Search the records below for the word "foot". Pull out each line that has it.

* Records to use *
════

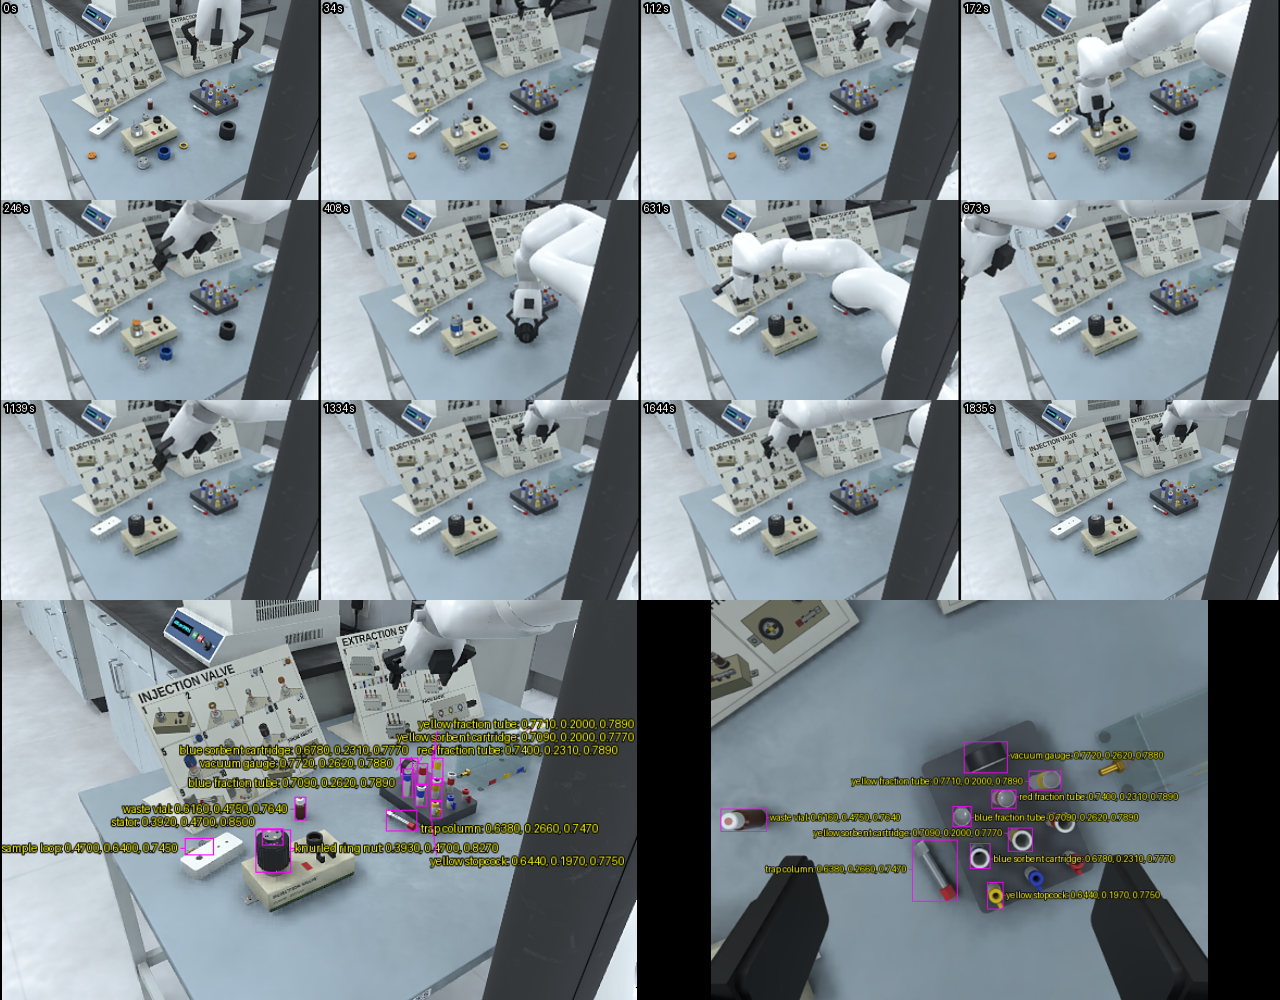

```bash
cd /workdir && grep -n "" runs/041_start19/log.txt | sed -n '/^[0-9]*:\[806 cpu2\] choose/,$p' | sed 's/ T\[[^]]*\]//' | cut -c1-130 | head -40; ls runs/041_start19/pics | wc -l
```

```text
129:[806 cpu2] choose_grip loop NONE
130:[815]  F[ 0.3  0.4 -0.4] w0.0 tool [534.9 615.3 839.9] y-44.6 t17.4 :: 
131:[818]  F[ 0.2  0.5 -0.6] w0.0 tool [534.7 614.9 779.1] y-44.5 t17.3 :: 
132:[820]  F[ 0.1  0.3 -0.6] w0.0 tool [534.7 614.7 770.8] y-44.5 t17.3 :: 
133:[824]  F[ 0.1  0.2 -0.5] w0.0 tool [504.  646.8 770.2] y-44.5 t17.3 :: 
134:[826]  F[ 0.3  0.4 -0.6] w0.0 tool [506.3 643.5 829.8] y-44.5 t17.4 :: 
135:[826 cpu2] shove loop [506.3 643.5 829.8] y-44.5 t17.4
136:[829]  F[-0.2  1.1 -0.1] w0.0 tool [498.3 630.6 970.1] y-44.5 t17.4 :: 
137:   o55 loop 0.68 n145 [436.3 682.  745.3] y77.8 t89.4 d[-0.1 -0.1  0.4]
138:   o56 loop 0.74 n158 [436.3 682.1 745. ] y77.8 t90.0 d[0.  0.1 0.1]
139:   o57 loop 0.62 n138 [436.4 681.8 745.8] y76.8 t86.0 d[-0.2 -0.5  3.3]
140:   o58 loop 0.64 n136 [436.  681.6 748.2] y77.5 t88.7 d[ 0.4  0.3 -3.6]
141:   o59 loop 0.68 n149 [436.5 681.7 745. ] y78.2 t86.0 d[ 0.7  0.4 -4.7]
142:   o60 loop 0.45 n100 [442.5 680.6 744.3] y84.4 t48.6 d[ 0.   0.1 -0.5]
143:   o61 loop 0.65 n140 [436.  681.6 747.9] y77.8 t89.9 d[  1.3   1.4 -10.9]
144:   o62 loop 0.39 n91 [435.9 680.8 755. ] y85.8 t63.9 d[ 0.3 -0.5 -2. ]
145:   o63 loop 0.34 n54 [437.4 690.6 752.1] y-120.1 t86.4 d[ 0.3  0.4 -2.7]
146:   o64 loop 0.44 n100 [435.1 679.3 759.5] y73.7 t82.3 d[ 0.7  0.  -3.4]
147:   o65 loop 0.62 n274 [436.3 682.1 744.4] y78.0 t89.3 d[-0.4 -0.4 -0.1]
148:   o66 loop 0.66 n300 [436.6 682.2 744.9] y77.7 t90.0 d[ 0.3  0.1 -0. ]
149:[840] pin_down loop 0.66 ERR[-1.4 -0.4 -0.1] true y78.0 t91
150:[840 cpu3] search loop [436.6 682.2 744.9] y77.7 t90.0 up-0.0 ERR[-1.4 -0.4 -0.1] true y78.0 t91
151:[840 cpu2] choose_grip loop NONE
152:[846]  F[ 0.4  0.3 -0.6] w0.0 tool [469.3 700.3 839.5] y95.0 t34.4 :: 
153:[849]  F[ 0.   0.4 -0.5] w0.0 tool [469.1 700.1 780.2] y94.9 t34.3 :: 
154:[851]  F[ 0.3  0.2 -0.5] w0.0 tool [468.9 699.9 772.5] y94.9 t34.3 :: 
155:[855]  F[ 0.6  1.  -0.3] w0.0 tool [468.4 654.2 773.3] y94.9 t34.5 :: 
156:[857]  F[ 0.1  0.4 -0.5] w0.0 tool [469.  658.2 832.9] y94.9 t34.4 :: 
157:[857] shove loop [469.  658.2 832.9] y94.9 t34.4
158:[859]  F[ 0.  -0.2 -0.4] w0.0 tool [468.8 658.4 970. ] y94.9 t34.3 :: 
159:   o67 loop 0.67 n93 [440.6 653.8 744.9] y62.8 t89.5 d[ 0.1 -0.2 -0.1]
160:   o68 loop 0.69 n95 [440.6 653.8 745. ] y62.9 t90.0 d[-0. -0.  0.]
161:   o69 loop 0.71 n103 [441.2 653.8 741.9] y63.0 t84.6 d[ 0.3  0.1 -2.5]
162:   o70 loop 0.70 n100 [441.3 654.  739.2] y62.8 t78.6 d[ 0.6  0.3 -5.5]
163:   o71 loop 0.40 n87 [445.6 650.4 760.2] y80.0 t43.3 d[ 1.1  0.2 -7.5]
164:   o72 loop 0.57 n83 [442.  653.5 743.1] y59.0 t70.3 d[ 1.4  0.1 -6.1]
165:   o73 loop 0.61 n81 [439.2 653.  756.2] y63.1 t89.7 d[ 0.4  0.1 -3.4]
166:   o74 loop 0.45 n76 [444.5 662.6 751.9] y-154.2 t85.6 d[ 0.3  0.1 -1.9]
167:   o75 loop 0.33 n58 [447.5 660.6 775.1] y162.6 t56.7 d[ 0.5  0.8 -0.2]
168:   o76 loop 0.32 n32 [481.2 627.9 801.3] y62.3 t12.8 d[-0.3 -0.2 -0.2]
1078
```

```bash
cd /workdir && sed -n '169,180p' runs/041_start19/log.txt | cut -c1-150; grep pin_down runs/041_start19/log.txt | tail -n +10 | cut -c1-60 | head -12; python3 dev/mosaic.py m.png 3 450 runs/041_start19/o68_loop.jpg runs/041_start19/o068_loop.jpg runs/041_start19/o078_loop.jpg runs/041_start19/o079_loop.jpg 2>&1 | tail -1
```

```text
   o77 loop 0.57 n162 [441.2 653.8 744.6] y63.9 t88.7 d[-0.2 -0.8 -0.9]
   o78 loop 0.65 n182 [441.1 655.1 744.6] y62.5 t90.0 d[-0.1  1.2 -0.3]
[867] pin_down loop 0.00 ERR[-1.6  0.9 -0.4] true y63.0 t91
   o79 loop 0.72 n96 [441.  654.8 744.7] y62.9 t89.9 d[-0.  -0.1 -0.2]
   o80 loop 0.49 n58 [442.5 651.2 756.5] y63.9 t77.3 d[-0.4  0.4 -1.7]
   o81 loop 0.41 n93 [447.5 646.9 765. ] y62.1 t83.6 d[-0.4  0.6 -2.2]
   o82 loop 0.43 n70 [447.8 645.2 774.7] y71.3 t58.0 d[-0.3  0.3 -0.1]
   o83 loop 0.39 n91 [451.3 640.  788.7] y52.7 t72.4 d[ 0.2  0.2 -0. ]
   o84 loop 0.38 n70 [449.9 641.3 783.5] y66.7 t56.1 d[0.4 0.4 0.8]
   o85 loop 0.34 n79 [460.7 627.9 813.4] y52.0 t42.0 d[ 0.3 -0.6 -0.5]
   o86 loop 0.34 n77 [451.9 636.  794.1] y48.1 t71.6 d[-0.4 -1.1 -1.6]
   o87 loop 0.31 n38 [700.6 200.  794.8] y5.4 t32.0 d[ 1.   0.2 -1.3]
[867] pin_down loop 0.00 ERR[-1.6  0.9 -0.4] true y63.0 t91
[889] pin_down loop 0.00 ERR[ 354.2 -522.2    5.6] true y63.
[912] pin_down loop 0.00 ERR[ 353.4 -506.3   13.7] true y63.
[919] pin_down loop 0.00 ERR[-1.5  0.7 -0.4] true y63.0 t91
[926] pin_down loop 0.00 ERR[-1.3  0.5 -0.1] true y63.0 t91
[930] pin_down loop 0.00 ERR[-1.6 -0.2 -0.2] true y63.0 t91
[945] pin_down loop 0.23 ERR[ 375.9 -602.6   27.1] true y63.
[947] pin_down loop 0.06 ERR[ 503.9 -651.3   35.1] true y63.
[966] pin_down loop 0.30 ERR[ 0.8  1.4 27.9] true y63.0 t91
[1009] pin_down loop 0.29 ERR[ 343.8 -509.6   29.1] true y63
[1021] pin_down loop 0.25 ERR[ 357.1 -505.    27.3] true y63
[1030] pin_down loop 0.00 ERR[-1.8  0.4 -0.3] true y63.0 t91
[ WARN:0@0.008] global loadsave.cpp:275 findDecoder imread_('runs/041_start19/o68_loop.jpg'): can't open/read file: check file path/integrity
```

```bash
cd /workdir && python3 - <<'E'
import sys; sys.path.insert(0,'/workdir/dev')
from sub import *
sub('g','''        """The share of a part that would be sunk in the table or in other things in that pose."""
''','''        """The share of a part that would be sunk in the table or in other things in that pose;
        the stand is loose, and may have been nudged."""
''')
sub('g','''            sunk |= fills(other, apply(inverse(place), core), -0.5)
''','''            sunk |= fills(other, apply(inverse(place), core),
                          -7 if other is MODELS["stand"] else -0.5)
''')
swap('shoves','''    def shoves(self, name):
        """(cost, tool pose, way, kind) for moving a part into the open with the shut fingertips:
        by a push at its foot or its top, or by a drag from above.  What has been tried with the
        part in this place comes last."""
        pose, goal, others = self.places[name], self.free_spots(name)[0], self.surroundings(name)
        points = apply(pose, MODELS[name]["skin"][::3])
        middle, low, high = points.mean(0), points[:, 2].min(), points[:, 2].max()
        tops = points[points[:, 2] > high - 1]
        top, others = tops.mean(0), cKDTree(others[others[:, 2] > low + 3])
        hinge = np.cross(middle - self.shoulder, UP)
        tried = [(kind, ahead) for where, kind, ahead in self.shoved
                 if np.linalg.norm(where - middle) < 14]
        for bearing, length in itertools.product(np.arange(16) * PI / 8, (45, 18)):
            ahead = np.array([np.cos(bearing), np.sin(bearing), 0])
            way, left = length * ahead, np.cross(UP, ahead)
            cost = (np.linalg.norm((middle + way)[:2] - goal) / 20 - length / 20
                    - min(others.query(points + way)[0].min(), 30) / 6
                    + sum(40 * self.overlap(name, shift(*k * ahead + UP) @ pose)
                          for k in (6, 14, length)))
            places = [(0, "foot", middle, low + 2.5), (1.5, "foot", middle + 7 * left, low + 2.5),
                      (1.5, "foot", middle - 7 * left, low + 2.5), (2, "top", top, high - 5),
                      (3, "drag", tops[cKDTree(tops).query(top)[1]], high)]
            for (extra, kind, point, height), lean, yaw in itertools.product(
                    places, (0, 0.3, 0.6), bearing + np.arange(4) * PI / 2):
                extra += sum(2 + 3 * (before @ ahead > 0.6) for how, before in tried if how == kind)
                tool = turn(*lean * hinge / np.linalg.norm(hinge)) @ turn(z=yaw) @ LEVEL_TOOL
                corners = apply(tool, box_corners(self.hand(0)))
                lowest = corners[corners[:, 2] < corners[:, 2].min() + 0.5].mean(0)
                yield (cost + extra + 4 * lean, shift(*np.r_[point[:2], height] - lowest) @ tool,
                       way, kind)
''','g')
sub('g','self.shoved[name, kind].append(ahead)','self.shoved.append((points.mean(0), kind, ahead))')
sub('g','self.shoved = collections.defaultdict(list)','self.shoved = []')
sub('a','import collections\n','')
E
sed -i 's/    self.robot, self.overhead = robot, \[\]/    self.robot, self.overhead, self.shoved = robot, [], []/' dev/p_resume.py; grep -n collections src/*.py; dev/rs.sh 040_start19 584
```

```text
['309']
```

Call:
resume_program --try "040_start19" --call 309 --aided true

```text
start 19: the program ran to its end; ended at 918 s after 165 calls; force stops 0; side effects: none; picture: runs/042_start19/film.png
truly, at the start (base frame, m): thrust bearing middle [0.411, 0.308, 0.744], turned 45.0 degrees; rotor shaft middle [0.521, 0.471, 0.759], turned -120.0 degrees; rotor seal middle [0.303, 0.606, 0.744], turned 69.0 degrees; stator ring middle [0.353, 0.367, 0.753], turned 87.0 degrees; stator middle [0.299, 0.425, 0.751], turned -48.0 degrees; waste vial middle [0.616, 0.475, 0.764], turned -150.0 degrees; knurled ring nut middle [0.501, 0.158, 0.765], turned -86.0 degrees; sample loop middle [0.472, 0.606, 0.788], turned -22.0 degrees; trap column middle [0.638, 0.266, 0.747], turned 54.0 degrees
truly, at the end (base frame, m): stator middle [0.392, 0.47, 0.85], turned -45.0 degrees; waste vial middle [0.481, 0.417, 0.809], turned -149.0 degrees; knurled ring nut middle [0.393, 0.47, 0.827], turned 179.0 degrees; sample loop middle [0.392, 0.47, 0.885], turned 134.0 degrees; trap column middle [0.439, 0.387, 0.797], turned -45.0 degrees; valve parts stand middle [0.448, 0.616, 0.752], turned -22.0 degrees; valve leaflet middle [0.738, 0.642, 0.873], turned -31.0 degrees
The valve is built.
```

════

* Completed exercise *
        by a push at its foot or its top, or by a drag from above.  What has been tried with the
            places = [(0, "foot", middle, low + 2.5), (1.5, "foot", middle + 7 * left, low + 2.5),
                      (1.5, "foot", middle - 7 * left, low + 2.5), (2, "top", top, high - 5),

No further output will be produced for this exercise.